Кларенс снова недоверчиво и раздраженно пожал плечами. Глупость Рича бесила его.
– Как?
– Легко, – сказал Рич.
– Кокнуть бармена? – спросил Кларенс и насмешливо показал глазами на стойку.
– Я познакомлю тебя с ребятами, которым нужна твоя помощь.
– Какая?
– Они хотят почистить магазин.
«Ты подлец и дурак», – хотел сказать ему Кларенс. Но это были бы, наверно, бесполезные слова, и он машинально спросил:
– Какой еще там магазин?
– Я не знаю, – ухмыляясь, ответил Рич. – Достаточно тебе того, что я покажу этих ребят. Им нужна машина. Остальное они скажут сами. Пойдем.
У Рича были узкие глаза и узкий лоб. Только брови – толстые, мохнатые. Сросшиеся в одну черную жирную черту. Как может родной брат до того не походить на сестру, быть совсем другим? Лицо другое, и человек другой. И все же это был брат Джульетты.
– Идем, – согласился Кларенс.
Перешли в соседнюю комнату с низким деревянным потолком, выкрашенным мутной синей краской. В узкие окошки пробивалось так мало света, что плохо различались лица. За большим столом сидело четверо, это Кларенс увидел. Потом глаза постепенно стали привыкать.
– Вот он, Ринальдо, – сказал Рич.
Ринальдо, худой, с косиной в глазах, с костистым носом, придавил сигаретку о дно пепельницы и высморкался в бумажную салфетку.
– Проклятая простуда, – сказал он. – Садитесь.
Кларенсу не терпелось опрокинуть стол на этого Ринальдо. Так и чесались руки. Ринальдо еще поковырялся зубочисткой во рту, присматриваясь к Кларенсу, и наконец указал большим пальцем в сторону своему соседу, плечистому парню с раздвоенным подбородком.
Парень вскочил и включил радиолу, кинув в нее монету.
Тогда Ринальдо быстро заговорил:
– Мне нужна машина. Ты отгоняешь машины на стоянку oт своего отеля. Так? Мы садимся, и ты быстро подвозишь нас к магазину.
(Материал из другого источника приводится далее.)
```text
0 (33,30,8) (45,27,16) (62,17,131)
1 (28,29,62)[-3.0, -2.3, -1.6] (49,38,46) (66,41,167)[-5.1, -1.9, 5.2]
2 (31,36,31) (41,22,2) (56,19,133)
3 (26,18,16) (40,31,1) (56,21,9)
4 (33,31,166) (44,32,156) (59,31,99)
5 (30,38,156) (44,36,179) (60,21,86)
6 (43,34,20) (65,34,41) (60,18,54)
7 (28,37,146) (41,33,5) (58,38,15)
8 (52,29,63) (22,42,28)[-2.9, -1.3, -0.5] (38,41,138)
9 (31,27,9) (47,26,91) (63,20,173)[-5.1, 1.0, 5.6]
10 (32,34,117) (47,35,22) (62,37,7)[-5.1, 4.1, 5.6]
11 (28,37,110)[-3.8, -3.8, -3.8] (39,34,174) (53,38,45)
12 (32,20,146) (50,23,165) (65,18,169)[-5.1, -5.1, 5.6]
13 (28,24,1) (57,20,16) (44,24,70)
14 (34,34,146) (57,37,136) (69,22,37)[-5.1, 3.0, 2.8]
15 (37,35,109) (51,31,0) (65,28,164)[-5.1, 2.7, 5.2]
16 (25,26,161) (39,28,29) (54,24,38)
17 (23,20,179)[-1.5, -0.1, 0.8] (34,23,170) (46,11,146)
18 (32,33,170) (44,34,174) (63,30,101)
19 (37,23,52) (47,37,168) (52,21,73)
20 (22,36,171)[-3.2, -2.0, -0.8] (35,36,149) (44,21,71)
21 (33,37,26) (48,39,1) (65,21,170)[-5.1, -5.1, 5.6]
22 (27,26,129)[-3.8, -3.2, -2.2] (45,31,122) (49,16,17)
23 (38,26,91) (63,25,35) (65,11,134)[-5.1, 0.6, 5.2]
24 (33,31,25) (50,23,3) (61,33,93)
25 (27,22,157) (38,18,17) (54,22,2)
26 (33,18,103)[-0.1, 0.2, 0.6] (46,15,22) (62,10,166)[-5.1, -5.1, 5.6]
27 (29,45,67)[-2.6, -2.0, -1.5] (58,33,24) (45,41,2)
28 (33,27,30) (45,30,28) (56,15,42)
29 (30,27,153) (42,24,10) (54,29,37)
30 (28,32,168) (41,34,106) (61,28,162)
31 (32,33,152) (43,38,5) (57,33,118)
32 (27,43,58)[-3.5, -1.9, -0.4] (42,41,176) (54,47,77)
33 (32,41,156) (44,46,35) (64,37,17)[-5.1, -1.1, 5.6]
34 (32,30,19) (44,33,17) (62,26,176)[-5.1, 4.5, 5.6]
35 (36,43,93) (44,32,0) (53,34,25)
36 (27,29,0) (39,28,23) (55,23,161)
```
Ясно тебе? А?
Кларенс смотрел на радиолу и слегка притопывал большим ботинком по полу. Он любил музыку. И особенно, когда играл Джерри Муллиган, как сейчас.
– Ты слышишь?
– Я слушаю музыку, – сказал он с улыбкой. – Что это за магазин?
– Не твое дело. Мы выйдем, а ты уедешь. Вот и все.
– Зачем это нужно?
– Не твое дело.
– Я хочу знать.
– Хорошо, – сказал Ринальдо. – Я приезжаю на одной машине, на другой уезжаю. Она будет ждать меня. Никто никогда не узнает, какую хватать. Понял?
– Он запутывает шпиков, – прибавил Рич.
– Видно, это знатный магазин, если его охраняют шпики, – заметил Кларенс.
Ринальдо улыбнулся тонкими губами.
– Можно подъехать на такси, – сказал Кларенс.